History

United Kingdom
- Name: HMS Adonis
- Ordered: 2 April 1804
- Builder: Bermuda
- Launched: 1806
- Commissioned: October 1806
- Fate: Sold 1816

United Kingdom
- Name: Adonis
- Owner: 1823:J. Reed; 1835:Blythe & Son;
- Acquired: 1814 by purchase
- Fate: Wrecked June 1835

General characteristics
- Class & type: Adonis-class
- Tons burthen: 11075⁄94, or 139 (bm)
- Length: 68 ft 2 in (20.8 m) (gundeck); 50 ft 4+5⁄8 in (15.4 m) (keel);
- Beam: 20 ft 4 in (6.2 m)
- Depth of hold: 10 ft 3 in (3.1 m)
- Sail plan: Schooner
- Complement: 35
- Armament: 8 × 18-pounder carronades + 2 × 6-pounder bow chasers

= HMS Adonis =

1806 Adonis-class schooner

HMS Adonis was the name vessel of her class of schooners of the Royal Navy during the Napoleonic War. She was built at Bermuda using Bermudan cedar and completed in 1806. She had a relatively uneventful career, primarily on the Newfoundland station, before the Admiralty sold her in 1814. She then became the mercantile Adonis and sailed to Africa and the Indian Ocean until she was wrecked in June 1835 on the Maldive Islands.

==Career==
Adonis was commissioned in March 1806 under the command of Lieutenant John Manton. In 1807 Adonis was commissioned at Newfoundland under the command of Sub-Lieutenant J. White. Between 30 November 1807 and 30 January 1808 she was at Portsmouth undergoing conversion to a schooner.

Her only capture occurred while she was in port at Portsmouth. In November 1807 Lieutenant John M'Killop was in command.

Earlier, on 26 October 1807 Tsar Alexander I of Russia declared war on Great Britain. The official news did not arrive in the United Kingdom until 2 December, at which time the British declared an embargo on all Russian vessels in British ports. Adonis was one of some 70 vessels that shared in the seizure of the 44-gun Russian frigate Speshnoy, then in Portsmouth harbour. (Note: An able seaman's share of the prize money was 14s 7½d.) The British seized the Russian storeship Wilhelmina at the same time.

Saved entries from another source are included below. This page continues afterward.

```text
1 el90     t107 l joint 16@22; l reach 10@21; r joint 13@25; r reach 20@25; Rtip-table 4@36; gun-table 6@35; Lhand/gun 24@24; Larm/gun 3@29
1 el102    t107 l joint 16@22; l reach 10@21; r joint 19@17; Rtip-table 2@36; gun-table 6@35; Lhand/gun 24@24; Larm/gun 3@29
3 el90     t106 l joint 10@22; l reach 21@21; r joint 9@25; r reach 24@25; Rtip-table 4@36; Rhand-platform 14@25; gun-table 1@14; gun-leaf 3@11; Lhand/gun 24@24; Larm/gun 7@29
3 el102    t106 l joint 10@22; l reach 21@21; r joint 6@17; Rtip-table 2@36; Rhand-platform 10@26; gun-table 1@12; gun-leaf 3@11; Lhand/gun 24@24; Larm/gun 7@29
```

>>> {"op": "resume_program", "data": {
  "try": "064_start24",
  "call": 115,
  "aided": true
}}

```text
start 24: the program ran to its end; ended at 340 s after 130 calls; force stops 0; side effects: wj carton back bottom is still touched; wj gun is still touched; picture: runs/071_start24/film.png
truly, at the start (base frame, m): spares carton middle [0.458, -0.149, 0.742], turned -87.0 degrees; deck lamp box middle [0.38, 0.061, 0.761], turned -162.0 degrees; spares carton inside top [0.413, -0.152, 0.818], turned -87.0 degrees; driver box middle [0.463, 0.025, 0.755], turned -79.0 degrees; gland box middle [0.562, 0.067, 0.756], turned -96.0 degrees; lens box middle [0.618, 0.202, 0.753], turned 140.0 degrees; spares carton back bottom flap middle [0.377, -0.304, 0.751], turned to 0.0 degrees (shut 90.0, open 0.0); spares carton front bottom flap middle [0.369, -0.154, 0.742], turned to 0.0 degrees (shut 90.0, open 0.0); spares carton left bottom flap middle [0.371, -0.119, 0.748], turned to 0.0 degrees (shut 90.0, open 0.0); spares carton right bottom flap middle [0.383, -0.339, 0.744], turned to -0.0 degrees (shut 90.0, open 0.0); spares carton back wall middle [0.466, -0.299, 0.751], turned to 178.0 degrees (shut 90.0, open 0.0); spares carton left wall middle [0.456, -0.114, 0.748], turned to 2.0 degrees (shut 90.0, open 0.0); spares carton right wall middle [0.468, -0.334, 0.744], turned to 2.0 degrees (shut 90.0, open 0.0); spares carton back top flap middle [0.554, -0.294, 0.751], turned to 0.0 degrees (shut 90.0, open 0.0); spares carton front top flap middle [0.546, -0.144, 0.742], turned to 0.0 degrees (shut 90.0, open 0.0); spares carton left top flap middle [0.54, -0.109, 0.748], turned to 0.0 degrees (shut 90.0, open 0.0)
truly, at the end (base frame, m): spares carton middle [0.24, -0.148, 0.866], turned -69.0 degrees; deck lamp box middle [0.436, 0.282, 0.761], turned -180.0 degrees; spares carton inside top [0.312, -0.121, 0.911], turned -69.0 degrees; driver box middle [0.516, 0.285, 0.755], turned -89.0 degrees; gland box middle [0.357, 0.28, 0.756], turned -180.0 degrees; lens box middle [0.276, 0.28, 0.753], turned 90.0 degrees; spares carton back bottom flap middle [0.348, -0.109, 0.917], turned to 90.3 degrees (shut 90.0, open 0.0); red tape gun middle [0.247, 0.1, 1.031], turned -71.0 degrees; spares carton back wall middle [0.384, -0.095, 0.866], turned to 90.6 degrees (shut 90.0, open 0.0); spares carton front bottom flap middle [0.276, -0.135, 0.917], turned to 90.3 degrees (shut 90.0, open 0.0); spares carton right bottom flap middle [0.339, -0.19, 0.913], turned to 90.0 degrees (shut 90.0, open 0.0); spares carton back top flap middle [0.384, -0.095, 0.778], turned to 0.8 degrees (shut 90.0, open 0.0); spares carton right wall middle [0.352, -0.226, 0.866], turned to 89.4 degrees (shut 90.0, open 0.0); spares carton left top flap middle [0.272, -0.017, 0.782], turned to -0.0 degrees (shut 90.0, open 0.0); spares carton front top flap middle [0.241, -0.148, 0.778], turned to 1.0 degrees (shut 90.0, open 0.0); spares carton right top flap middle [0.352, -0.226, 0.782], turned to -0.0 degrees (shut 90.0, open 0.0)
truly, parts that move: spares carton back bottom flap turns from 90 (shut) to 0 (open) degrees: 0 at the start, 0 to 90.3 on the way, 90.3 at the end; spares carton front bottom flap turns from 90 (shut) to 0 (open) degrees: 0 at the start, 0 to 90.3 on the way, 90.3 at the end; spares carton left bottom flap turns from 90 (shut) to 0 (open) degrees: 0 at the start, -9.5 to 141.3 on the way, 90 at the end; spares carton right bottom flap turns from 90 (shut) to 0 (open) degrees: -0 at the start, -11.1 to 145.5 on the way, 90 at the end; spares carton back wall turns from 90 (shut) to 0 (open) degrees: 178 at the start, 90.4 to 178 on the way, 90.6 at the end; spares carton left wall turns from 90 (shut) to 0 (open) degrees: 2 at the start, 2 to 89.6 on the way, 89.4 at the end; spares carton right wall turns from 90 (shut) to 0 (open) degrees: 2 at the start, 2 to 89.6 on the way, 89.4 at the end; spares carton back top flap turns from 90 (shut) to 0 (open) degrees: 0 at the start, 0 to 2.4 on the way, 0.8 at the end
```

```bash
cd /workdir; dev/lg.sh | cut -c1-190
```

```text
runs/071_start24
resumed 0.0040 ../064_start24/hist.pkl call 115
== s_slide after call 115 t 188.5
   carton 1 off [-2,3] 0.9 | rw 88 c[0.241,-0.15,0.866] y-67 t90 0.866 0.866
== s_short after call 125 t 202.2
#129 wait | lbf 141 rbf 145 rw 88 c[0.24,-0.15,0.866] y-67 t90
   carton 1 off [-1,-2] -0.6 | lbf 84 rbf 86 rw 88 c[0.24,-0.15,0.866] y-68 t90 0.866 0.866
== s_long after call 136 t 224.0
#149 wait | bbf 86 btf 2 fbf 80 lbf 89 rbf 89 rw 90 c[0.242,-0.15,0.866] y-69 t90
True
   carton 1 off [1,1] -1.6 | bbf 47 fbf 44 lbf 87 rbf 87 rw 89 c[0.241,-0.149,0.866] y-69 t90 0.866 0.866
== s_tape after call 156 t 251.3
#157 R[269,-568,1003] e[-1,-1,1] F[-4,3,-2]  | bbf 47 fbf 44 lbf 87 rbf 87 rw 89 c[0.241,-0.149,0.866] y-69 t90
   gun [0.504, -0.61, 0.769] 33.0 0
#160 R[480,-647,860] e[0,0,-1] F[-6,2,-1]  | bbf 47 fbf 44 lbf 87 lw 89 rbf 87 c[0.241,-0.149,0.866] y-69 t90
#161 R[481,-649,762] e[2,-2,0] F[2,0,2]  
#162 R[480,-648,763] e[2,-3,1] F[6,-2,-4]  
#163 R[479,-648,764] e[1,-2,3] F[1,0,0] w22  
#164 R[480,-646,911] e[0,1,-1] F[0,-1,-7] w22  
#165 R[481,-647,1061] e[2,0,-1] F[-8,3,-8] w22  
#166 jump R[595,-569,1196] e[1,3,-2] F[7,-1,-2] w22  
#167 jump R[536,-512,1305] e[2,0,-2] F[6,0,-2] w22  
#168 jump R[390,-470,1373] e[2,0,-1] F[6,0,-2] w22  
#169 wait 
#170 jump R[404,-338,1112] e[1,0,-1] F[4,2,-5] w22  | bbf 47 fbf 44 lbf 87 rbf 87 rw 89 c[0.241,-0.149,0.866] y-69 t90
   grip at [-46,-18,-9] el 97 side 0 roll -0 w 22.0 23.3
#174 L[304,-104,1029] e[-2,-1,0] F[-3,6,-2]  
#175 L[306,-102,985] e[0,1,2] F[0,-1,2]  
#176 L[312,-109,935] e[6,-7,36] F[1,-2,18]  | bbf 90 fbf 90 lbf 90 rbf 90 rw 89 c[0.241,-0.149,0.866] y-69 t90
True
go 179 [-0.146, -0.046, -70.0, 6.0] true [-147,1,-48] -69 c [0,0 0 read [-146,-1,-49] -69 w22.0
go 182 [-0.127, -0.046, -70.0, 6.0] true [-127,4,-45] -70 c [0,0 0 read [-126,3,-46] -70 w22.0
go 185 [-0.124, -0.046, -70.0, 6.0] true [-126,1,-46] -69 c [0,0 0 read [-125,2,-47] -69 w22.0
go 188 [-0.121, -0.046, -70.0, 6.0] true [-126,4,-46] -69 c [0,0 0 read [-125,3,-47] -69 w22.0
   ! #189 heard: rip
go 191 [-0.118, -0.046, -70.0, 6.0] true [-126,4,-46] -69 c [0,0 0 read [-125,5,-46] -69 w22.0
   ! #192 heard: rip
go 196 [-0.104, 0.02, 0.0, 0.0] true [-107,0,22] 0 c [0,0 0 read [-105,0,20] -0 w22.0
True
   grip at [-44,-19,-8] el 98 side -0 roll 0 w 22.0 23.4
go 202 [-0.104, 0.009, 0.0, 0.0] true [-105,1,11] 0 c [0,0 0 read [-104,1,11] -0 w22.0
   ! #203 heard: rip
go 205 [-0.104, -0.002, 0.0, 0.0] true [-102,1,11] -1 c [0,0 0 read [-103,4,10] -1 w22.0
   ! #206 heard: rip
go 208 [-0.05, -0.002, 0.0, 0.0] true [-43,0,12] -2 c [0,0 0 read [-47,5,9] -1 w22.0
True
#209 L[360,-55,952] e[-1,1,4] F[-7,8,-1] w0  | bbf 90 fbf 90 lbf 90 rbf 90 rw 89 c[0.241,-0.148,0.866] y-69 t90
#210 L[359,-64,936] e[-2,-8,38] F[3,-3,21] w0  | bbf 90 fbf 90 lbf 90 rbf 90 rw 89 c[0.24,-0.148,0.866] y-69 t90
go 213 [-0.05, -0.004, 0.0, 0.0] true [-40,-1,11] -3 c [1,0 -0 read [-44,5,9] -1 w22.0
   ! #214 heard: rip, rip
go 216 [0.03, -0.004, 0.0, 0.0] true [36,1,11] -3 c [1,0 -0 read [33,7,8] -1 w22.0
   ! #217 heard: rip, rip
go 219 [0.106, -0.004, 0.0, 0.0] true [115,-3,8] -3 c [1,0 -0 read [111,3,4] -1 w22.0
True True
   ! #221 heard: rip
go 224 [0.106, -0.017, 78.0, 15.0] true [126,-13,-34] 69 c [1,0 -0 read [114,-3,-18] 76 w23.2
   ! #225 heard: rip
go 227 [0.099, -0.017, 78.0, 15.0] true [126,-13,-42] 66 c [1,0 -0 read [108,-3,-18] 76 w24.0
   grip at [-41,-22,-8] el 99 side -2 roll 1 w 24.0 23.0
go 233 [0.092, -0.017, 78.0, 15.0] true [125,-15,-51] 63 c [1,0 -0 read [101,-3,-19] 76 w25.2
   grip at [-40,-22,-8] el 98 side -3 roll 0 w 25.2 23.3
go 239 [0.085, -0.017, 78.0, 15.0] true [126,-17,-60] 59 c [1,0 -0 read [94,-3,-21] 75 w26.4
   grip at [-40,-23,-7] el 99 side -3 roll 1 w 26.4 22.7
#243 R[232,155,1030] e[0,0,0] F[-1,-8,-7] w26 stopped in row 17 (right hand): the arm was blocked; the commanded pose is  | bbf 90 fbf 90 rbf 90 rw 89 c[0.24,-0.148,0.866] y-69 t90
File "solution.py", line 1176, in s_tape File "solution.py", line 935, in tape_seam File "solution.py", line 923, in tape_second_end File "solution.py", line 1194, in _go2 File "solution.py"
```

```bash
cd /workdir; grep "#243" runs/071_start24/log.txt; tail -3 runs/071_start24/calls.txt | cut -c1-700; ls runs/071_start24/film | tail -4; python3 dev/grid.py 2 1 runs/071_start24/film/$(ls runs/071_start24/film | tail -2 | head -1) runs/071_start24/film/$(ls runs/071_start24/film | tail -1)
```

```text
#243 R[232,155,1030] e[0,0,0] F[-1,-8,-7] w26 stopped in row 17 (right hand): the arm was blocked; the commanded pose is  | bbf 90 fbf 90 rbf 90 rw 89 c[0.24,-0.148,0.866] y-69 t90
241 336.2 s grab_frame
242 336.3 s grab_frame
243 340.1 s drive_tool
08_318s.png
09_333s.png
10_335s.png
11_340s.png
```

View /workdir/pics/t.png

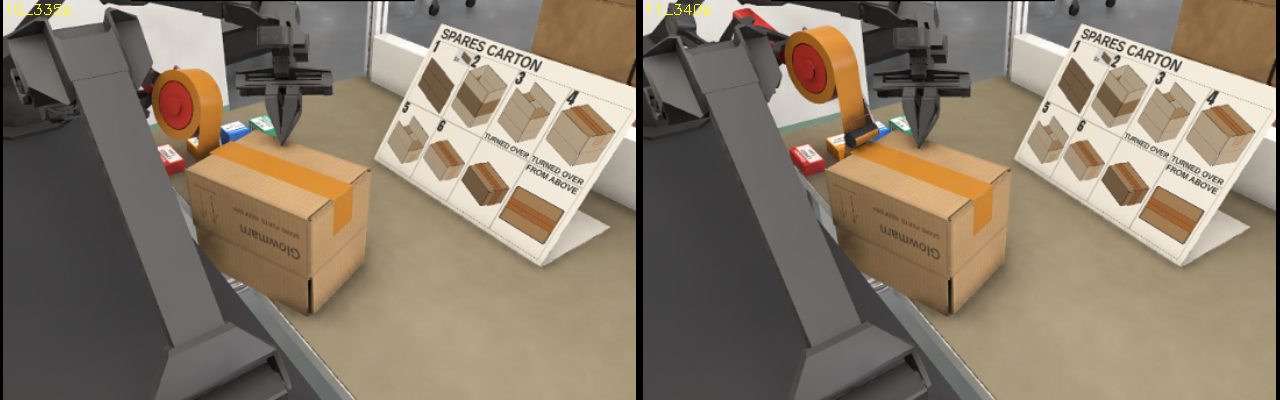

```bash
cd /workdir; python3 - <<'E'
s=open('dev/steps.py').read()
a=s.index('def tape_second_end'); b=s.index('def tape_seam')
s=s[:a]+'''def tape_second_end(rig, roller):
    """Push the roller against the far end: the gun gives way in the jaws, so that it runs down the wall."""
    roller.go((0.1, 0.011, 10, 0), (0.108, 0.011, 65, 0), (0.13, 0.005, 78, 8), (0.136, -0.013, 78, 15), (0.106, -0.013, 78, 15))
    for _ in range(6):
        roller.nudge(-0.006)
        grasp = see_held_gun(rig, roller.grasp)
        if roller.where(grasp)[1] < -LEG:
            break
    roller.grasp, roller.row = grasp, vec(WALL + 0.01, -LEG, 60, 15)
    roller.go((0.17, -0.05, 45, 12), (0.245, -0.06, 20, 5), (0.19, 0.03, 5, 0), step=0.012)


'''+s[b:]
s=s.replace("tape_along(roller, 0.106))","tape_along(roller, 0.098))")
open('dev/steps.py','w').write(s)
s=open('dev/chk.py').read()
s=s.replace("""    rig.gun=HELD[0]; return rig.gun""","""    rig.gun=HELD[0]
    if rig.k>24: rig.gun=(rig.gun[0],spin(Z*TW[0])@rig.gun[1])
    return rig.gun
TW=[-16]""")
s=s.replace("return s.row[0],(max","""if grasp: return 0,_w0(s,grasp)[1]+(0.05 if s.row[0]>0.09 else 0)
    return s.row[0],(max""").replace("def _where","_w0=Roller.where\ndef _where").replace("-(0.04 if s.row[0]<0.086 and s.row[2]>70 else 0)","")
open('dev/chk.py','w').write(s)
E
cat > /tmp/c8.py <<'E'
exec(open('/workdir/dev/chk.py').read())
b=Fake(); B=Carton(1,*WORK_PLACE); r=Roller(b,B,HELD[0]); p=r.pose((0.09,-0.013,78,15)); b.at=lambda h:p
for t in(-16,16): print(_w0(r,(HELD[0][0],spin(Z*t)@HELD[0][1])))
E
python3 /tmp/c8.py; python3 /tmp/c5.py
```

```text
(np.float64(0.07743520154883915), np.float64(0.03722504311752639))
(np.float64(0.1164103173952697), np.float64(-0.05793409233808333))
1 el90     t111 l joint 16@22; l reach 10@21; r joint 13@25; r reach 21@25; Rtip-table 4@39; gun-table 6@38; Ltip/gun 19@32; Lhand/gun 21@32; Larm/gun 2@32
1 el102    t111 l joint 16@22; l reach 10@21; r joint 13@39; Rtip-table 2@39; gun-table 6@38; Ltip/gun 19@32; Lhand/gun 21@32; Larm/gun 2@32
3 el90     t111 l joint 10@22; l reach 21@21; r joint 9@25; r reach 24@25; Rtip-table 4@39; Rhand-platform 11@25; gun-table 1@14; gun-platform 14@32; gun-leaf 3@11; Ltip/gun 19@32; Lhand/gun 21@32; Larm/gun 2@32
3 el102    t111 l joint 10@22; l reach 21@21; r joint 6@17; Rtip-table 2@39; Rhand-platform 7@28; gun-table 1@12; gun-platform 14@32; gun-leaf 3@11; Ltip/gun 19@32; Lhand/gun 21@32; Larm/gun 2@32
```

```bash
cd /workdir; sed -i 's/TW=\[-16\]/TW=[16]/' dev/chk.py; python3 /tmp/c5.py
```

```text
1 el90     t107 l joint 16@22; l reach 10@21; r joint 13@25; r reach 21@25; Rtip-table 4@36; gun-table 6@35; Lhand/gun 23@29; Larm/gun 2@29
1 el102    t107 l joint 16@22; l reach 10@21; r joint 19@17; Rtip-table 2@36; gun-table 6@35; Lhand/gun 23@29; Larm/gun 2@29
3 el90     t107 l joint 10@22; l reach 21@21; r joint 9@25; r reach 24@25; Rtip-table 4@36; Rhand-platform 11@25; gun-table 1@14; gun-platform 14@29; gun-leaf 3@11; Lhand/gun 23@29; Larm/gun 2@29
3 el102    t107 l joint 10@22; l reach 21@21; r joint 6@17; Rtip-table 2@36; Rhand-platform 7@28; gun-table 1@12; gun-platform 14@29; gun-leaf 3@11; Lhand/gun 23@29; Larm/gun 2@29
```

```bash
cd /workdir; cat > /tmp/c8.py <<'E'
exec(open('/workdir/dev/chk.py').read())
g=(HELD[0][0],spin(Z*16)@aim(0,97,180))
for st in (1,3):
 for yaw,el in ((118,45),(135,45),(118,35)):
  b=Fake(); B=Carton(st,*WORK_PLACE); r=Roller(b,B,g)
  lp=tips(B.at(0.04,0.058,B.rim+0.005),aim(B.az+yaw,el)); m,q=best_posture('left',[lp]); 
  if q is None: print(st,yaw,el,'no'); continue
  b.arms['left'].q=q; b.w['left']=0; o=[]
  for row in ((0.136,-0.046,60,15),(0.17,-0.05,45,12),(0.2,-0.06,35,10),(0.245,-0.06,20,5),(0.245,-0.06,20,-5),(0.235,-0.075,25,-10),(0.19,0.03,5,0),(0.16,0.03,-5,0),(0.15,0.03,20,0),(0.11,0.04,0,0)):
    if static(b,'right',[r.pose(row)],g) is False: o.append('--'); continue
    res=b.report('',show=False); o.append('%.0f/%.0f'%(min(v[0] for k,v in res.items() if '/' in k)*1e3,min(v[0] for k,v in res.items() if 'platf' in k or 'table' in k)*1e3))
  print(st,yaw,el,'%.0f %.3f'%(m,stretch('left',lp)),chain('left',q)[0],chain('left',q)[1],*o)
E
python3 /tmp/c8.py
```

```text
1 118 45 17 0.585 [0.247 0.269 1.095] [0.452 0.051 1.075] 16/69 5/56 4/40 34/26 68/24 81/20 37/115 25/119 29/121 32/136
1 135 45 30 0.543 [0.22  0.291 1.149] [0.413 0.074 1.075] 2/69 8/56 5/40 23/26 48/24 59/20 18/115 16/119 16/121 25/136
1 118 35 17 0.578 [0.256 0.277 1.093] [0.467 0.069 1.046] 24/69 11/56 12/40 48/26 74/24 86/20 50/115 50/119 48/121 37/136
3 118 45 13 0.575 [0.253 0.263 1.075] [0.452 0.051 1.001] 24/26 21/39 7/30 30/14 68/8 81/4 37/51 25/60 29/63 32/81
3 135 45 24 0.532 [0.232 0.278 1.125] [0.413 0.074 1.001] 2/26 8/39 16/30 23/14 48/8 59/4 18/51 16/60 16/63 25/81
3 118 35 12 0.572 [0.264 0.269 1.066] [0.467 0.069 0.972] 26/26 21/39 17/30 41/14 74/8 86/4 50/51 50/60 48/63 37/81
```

M'Killop's replacement in March 1808 was Lieutenant William Gibbons. He sailed her for Newfoundland on 16 June and again in April 1809.

In 1810 Lieutenant David Buchan became captain of Adonis. In autumn 1810 he conducted an expedition to the River of Exploits. From there he and his men marched inland for 130 miles to establish contact with the dwindling native Beothuk population, one of the indigenous peoples of the Americas in the region. Unfortunately, the expedition resulted in the death and decapitation of two marines at their hands.

In 1813 Adonis and the frigate escorted the Newfoundland fishing fleet back to Great Britain. The voyage was stormy and the vessels separated near the English Channel. Adonis regained the convoy but as they approached the Isles of Scilly they encountered a French fleet. Adonis was too small meaningfully to defend the convoy and only escaped by jettisoning all her guns.

Disposal: Adonis was placed in Ordinary at Portsmouth in 1814. (Buchan transferred to on 26 March 1814.) In September 1814 the Admiralty put Adonis up for sale at Portsmouth. She sold there for £400 on 1 September 1814.

==Mercantile career==
Adonis first appeared on Lloyd's Register in 1821 with J. Carfa, master, J. Reed, owner, and trade London–Africa. Her burthen was substantially greater than it had been when she was sold, raising the possibility that she had been lengthened between the time of her purchase and her appearance in Lloyd's Register. The entry does carry the notation L.O.& C for live oak and cedar, which would be consistent with extensive refurbishment.

The following data is from Lloyd's Register

| Year | Master | Owner | Trade |
|---|---|---|---|
| 1825 | E. Bunnell | J. Reed | London |
| 1830 | W. Major Bridge | J. Reed | London–Cape Coast Castle |
| 1835 | Hawks | Blyth & Son. | London–Mauritius |

==Fate==
On 29 June 1835 Adonis, Hawks, master, was sailing from Mauritius to China when she wrecked on a reef near the Maldives and her crew abandoned her. The specie she was carrying and her crew were saved. Lieutenant J.A. Young and Mr. W. Christopher, both of the Indian Navy, were in residence at Malé. When they heard that an English vessel had wrecked, Mr. Christopher set out in a local boat on 7 July. He returned to Malé on 29 July with the rescued men.

The Government of India thanked the Sultan of the Maldives for the "humane and liberal conduct" that he and his subjects extended to the crews of Adonis and , which was wrecked in 1836. The Sultan accepted some presents as marks of friendship, but declined any payment, though the Government made a liberal offer.